All throughout the nation, America’s equally arrogant Ruling Class, every one of whom remain largely immune to the consequences of their utterly capricious decisions, have demonstrated ample amounts of similarly elitist contempt for their fellow Americans. Americans trapped in an unemployment pandemic every bit as bad — if not worse — than the viral one.

Such realities apparently resonated with both Gov. Greg Abbott and the Supreme Court of Texas. Last Wednesday, Abbot amended his executive order. “I am eliminating jail for violating an order, retroactive to April 2, superseding local orders,” Abbott stated. “Criminals shouldn’t be released to prevent COVID-19 just to put business owners in their place.” A day later, the Court ordered Shelly’s release.

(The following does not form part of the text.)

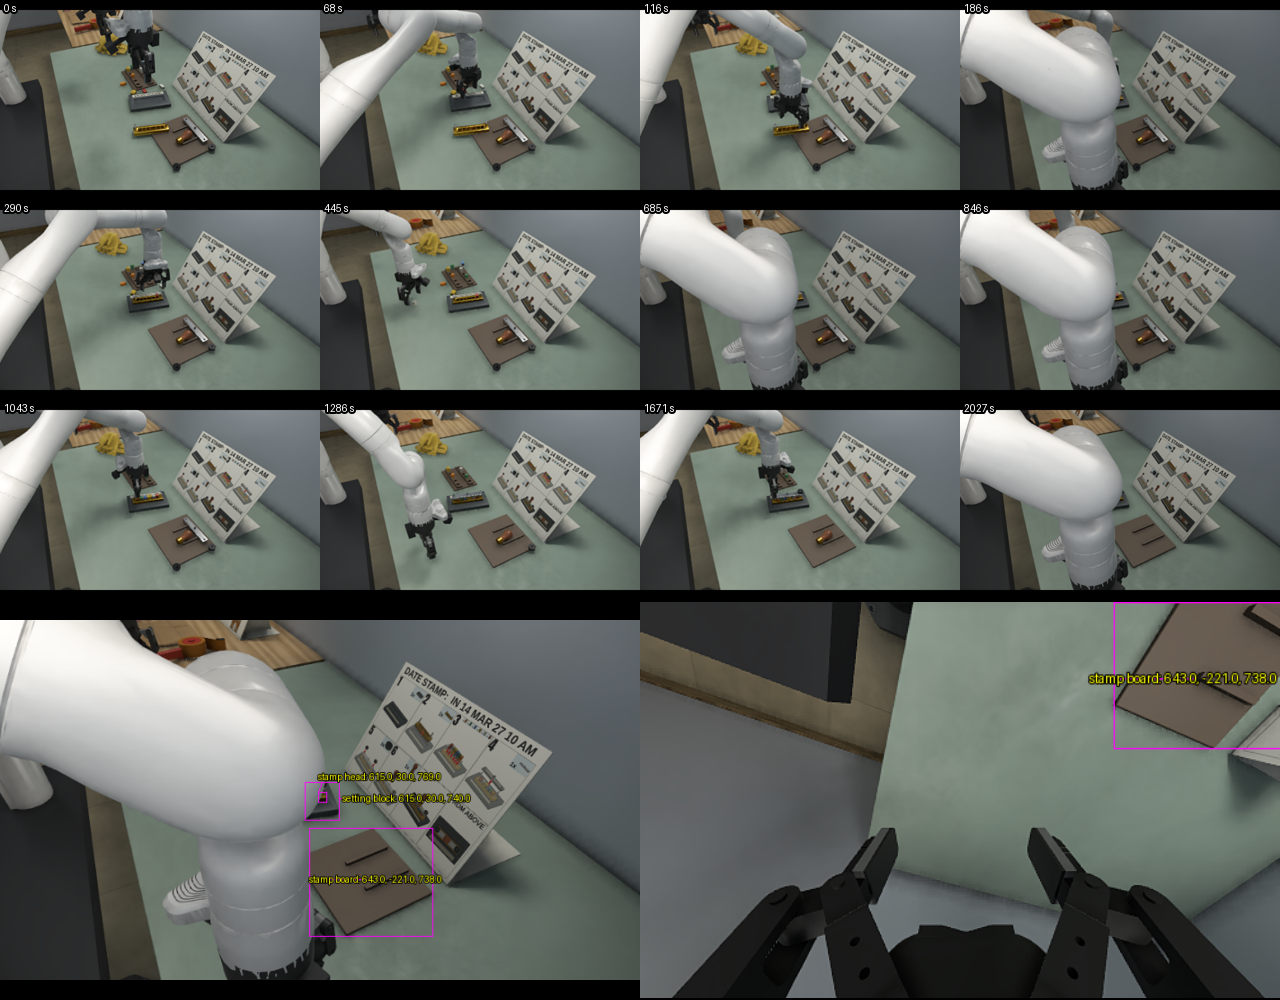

“If we wish to be free,” Henry stated, “if we mean to preserve inviolate those inestimable privileges for which we have been so long contending — if we mean not basely to abandon the noble struggle in which we have been so long engaged, and which we have pledged ourselves never to abandon until the glorious object of our contest shall be obtained — we must fight! I repeat it, sir, we must fight!”

Two hundred and forty five years later, nothing has changed. Americans must once again fight to defend our Liberty. There is no nobler struggle than that. Kudos to Shelly Luther for reminding us.